Believing that there may be a link between SARS-CoV-2 proteins and the syndrome, the researchers used samples from patients with MIS-C to identify autoantigens (self proteins recognized by the immune system which trigger an autoimmune response) associated with the condition. They found candidate autoantigens derived from SNX8, ERFL, and KDELR1 proteins. SNX8 plays a role in regulating the antiviral pathway associated with MIS-C pathogenesis, making it the prime suspect.

Scientists identified a part of SNX8 that is structurally similar to SARS-CoV-2 N that stimulates an autoimmune response in cases of MIS-C. This finding provides evidence of molecular mimicry as a mechanism contributing to MIS-C and connects SARS-CoV-2 infection with the onset of MIS-C.

“The biggest takeaway is that our study now directly links the disease with components of the actual SARS-CoV-2 virus,” said co-first author and postdoctoral fellow Robert Mettelman, PhD, St. Jude Department of Host-Microbe Interactions.

Echoing this sentiment, co-senior author Joseph DeRisi, PhD, University of California San Francisco, stated, “We’ve identified the smoking gun – what made these kids so sick. This discovery opens the door to understanding why so many of these post-infectious, horribly inflammatory autoimmune events occur.”

While this research marks a significant breakthrough in understanding MIS-C, its implications extend beyond the specific disorder. “There are other diseases that are similar to MIS-C,” Mettelman added. “The immune mechanism we describe can be explored in additional autoimmune and inflammatory contexts where a viral infection is thought to trigger disease onset.”
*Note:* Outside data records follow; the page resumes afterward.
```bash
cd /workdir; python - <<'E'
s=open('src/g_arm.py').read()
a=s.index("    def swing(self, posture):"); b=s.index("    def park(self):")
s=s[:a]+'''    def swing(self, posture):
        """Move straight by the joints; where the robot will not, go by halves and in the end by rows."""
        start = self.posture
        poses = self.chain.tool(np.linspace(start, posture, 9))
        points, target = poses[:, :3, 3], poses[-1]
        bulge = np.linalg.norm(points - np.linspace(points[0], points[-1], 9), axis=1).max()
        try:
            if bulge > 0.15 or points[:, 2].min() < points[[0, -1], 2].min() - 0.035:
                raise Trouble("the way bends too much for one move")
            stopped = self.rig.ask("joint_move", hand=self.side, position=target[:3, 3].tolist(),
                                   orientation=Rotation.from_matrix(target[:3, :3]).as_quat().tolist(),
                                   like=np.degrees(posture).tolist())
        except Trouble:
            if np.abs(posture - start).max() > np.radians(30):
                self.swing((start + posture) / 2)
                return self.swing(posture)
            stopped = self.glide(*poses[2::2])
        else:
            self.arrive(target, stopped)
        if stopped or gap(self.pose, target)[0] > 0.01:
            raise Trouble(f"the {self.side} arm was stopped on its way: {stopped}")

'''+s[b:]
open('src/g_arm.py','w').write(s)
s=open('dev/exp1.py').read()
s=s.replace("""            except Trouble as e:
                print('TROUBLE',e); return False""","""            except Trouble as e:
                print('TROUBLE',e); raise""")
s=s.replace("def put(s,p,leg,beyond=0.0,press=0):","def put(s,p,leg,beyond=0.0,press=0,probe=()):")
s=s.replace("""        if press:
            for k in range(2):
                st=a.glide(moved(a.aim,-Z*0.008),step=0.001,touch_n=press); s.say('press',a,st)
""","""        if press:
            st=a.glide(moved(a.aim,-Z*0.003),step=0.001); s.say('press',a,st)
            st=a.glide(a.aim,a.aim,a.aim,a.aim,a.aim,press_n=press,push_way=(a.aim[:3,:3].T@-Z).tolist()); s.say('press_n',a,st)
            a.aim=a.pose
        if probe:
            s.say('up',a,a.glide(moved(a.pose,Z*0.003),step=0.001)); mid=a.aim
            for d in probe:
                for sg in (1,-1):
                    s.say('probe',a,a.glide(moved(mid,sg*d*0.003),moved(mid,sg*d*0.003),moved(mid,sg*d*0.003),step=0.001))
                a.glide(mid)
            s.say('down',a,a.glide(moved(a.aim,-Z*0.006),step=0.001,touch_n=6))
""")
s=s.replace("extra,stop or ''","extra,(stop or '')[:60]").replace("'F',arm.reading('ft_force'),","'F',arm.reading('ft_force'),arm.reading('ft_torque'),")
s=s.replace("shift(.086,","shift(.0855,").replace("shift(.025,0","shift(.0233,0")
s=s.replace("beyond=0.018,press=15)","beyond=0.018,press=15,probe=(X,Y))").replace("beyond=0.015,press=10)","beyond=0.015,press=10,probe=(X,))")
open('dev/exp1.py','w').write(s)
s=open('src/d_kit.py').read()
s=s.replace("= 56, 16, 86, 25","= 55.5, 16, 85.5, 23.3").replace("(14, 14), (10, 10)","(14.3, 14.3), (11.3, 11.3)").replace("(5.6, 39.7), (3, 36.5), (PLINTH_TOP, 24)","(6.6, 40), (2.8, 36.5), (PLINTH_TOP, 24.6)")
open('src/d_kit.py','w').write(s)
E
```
These findings showcase a bright future for the improved diagnosis and treatment of MIS-C. “We are trying to understand the relationship between these responses and the full development of the disease,” Thomas said. “We are aiming to see if there is a diagnostic setting where we could use this to predict who’s going to develop this disease and if early interventions can be applied.”

Reference: “Molecular mimicry in multisystem inflammatory syndrome in children” by Aaron Bodansky, Robert C. Mettelman, Joseph J. Sabatino Jr, Sara E. Vazquez, Janet Chou, Tanya Novak, Kristin L. Moffitt, Haleigh S. Miller, Andrew F. Kung, Elze Rackaityte, Colin R. Zamecnik, Jayant V. Rajan, Hannah Kortbawi, Caleigh Mandel-Brehm, Anthea Mitchell, Chung-Yu Wang, Aditi Saxena, Kelsey Zorn, David J. L. Yu, Mikhail V. Pogorelyy, Walid Awad, Allison M. Kirk, James Asaki, John V. Pluvinage, Michael R. Wilson, Laura D. Zambrano, Angela P. Campbell, Overcoming COVID-19 Network Investigators, Paul G. Thomas, Adrienne G. Randolph, Mark S. Anderson and Joseph L. DeRisi, 7 August 2024, Nature.
DOI: 10.1038/s41586-024-07722-4

The study was supported by the Pediatric Scientist Development Program and the Eunice Kennedy Shriver National Institute of Child Health and Human Development (K12-HD000850), the Centers for Disease Control and Prevention (75D30120C07725, 75D30121C10297 and 75D30122C13330), the National Institute of Allergy and Infectious Diseases (R01AI154470, 5R01AI154470-03, 2R01AI136514-06, and 3P01AI165077-01S1 ), the Ruth L. Kirschstein National Research Service Award Individual Postdoctoral Fellowship award (F32AI157296), and ALSAC, the fundraising awareness organization of St. Jude.